The practice of granting steep discounts to charitable, religious, and educational organizations is one of long-standing with the Land Board. Sometimes the rent is a nominal $1 a year. More recently, rents have been set at 20 percent of the market value of the lease, in the board’s belief that the Department of Land and Natural Resources cannot waive the Office of Hawaiian Affairs’ entitlement to 20 percent of the market-based value of ceded lands.

In any case, it would seem to have been the wish of the state Legislature that such discounts be granted. Section 171-41, Hawai’i Revised Statutes, gives the Land Board the power to lease, “by direct negotiation and without recourse to public auction,” public lands to religious, charitable, or educational organizations, for furtherance of those purposes.

But to at least some of the board’s newest members, the practice smacks of favoritism at best, and, at worst, a sort of bleeding-heart liberal mindset that has no place in the hard-nosed, dog-eat-dog, pull-your-own weight, hoist-by-bootstrap world that they seem to believe Hawai’i should become.

The most ardent exponent of this position is Kaua’i board member Lynn McCrory.

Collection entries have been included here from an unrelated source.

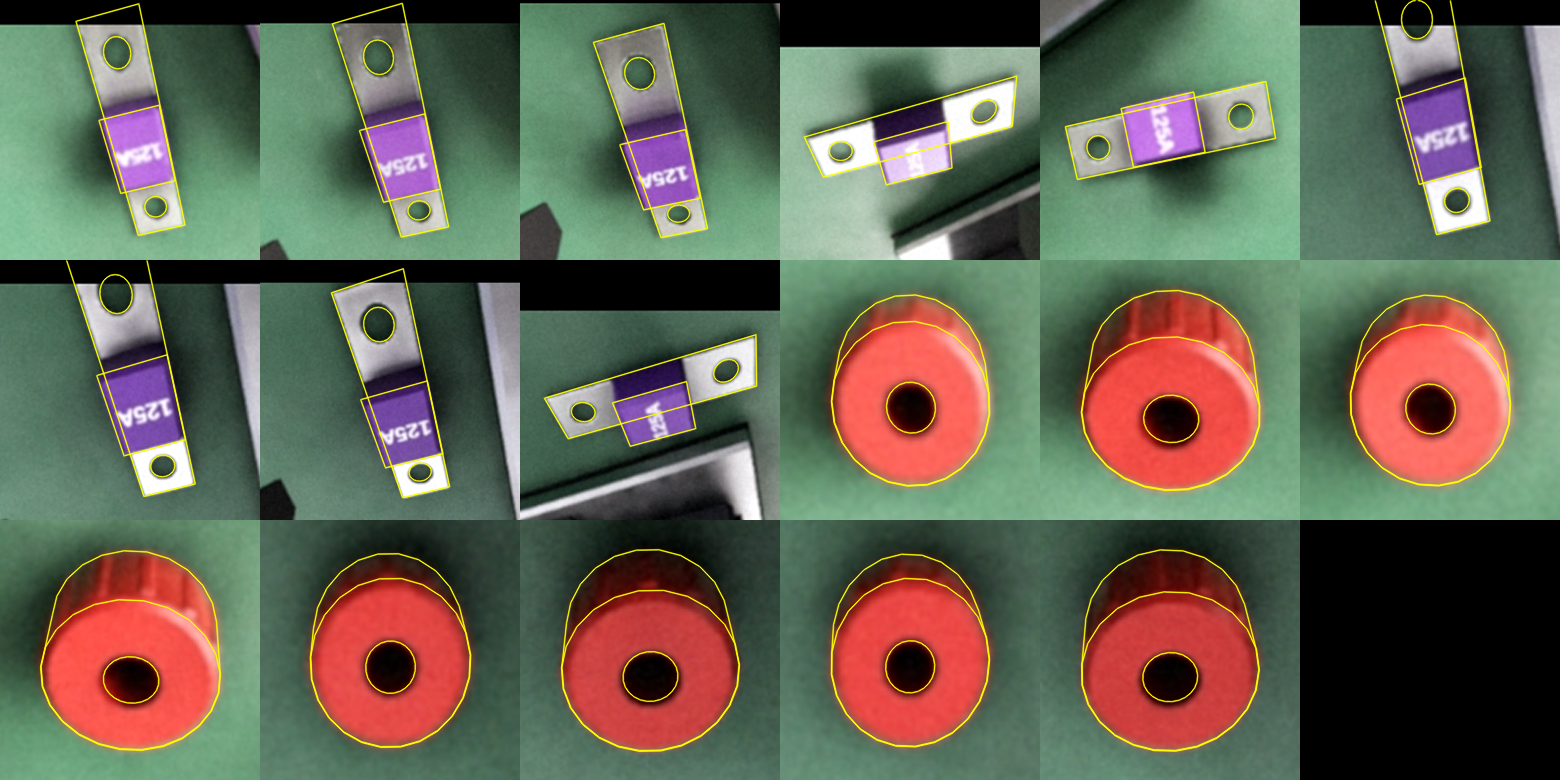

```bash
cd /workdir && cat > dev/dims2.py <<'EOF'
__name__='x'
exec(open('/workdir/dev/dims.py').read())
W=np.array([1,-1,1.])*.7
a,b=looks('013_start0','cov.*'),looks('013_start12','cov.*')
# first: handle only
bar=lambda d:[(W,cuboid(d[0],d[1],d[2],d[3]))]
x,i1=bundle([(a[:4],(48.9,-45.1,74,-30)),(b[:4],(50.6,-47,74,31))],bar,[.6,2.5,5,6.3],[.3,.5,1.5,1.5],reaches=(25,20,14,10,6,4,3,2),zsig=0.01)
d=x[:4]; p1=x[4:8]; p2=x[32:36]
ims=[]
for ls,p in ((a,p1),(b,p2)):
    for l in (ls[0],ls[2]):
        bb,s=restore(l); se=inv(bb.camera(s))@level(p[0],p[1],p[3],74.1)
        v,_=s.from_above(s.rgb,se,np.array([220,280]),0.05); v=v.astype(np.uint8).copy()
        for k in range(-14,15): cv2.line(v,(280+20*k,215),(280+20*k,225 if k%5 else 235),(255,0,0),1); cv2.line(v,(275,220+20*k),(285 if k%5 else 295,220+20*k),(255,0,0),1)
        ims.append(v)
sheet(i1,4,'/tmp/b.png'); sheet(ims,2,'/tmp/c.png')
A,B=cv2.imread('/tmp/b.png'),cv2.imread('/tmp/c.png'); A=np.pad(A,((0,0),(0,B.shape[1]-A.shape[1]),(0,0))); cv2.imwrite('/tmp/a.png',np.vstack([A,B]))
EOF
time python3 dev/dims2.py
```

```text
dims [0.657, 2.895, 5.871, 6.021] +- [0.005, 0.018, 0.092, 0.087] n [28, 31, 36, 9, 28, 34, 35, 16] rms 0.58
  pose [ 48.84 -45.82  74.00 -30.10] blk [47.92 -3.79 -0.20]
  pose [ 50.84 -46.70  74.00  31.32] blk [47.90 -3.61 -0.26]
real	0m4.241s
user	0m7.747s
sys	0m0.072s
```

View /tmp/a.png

After a relatively quiescent first year on the board she was appointed by Governor Benjamin Cayetano in 1996, and began service on the board in July of that year – McCrory has begun to reveal apparently deep-seated personal opinions and belief that, if enshrined as board policy, would change radically the status quo.

The Business of Religion

The first whiff of change came at the August 21, 1997, board meeting. Before the Land Board was a proposal to let St. Theresa’s Roman Catholic Church in Kekaha, Kaua’i, use about two acres of state land as a recreational area and ballfield. The report recommended letting the church rent the land for 25 percent of the market rental rate (yet to be determined by an appraiser).

After the routine presentation of the staffs recommendation, McCrory announced she had “a number of concerns.”

“My first concern,” she went on to say, “is, I think there’s a difference between a private non-profit and an organization that is a non-profit but the community benefits.” As trustees of a public trust, she said, the board members should be sure “we provide the highest return for our lands. To be discounting the annual rent by 25 percent for an organization that, for all intents and purposes, has many of the same features as a business, I find difficult.” It was tantamount, she said, to a “statement that the other 75 percent should be borne by everybody in the state for a lease of land that in essence will be used exclusively by the applicant, no different than any other business.”

McCrory was on a roll: “When I look at this activity and what they do, I can find very strong similarities between that [the church] and a business. They just happen to have the advantage of being a non-profit under the tax laws.”

If the church was providing a benefit to the community as a whole, McCrory said, she would not object to discounting the rent to “somewhere near the 75 percent” level.

“I just do not believe that we as the state and everyone paying taxes should subsidize an organization when the utility company does not or any of the other providers of service to this organization.”

McCrory went on to compare the church to “the Kaua’i North Shore Business Council or the Kaua’i Economic Development Board,” all of which, she said, were “401(c) (3)” [sic] organizations. Referring to the Catholic Church, she said, “They operate the same as a business operates. They have the same staffing, the same building requirements; their product just happens to be religion… And they’re looking to utilize this land in the same manner for the enhancement of their customers, and not for the community as a whole.”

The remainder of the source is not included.